Она выполнила просьбу.

— Хорошо. Как только получите от нас пакет, высылайте чек. Пожалуй, я проверну это для вас прямо сейчас.

Он сдержал слово. Вот так и будут протекать их отношения. Клайв и его будущая жена старались всячески угодить Морису, но он чувствовал: их разделяет нечто гораздо большее, чем телефонные провода. После ленча он подобрал для них свадебный подарок. Первым позывом было купить что-то грандиозное, но, поскольку в списке друзей жениха он занял лишь восьмое место, такой подарок будет неуместен. Платя три гинеи, он наткнулся на свое отражение в зеркале позади прилавка. Весьма солидный молодой гражданин, уверенный в себе, достойного вида, процветающий, благопристойный. Англия вполне может на таких положиться. Возможно ли представить, что в прошлое воскресенье он едва не напал на мальчика?

31

Весна шла на убыль, и он решил обратиться к доктору. К этому решению — в высшей степени для него чуждому — его подтолкнула кошмарная история, приключившаяся с ним в поезде. Он сидел в мрачной задумчивости, одолеваемый черными мыслями, и вид его пробудил подозрения и надежды у единственного другого пассажира в купе. Человек этот, тучный и жирнолицый, сделал похотливый жест, и Морис, ничего подобного не ждавший, машинально на эту удочку клюнул. В следующую секунду оба поднялись на ноги. Человек осклабился в улыбке, и тут Морис съездил ему по физиономии и сбил с ног. Тому здорово досталось — он был не первой молодости, кровь из разбитого носа залила сиденье. К тому же он здорово струхнул — вдруг Морис дернет за шнур и вызовет кондуктора? Толстяк стал захлебываться в извинениях, предлагать деньги. Морис стоял над ним, насупив черные брови, и видел в этой отвратительной и недостойной старости свою собственную.

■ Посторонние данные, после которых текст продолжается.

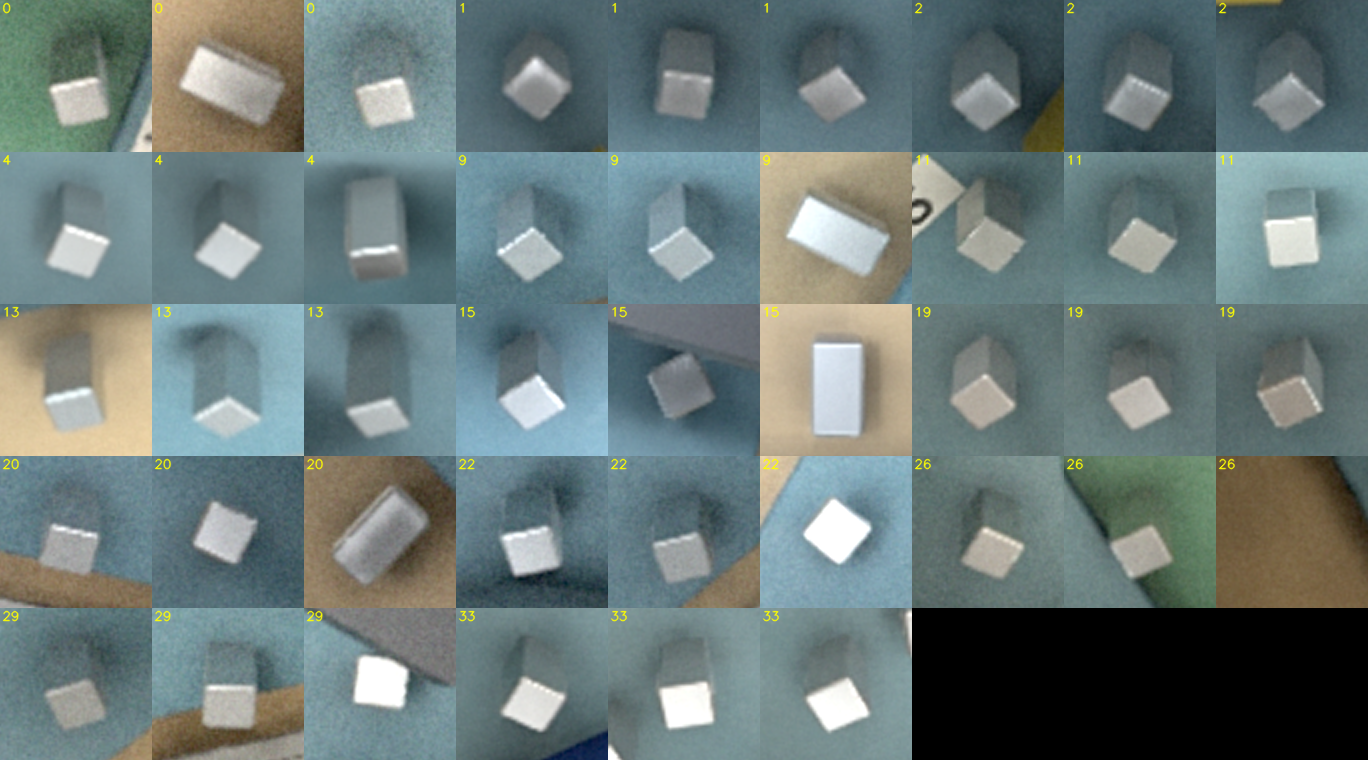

Мысль о докторе претила ему, но убить похоть самолично не удавалось. Как и в отроческие годы, она была яростной, но стала много крепче и вовсю кипела, заполнив пустой котел его души. Его наивное решение «держаться от молодых людей подальше» было выполнимо, но куда деться от их образов? И ежечасно он совершал грех в своем сердце. Любое наказание сулило хоть какой-то выход, и за наказанием он предпочел обратиться к доктору. Он согласен на любой курс лечения, лишь бы исцелиться, и даже если исцеление не предвидится, по крайней мере он будет это знать и для мрачных раздумий останется не так много времени.

Но к кому обратиться? Он хорошо знал только молодого Джоуитта и на следующий день после истории в поезде спросил его как бы между прочим: «А вам часто попадаются пациенты с заболеваниями, о которых неловко говорить, как у Оскара Уайлда?» На что Джоуитт ответил: «Слава Богу, нет, это работа для психиатров», — чем обескуражил Мориса… хотя, может, и лучше обратиться к тому, кого видишь в первый и последний раз. Тут нужны специалисты… но лечит ли кто-нибудь такую болезнь? А если да, стоит ли им довериться? Он мог проконсультироваться по любому вопросу, но этот, терзавший его ежедневно, цивилизация обходила молчанием.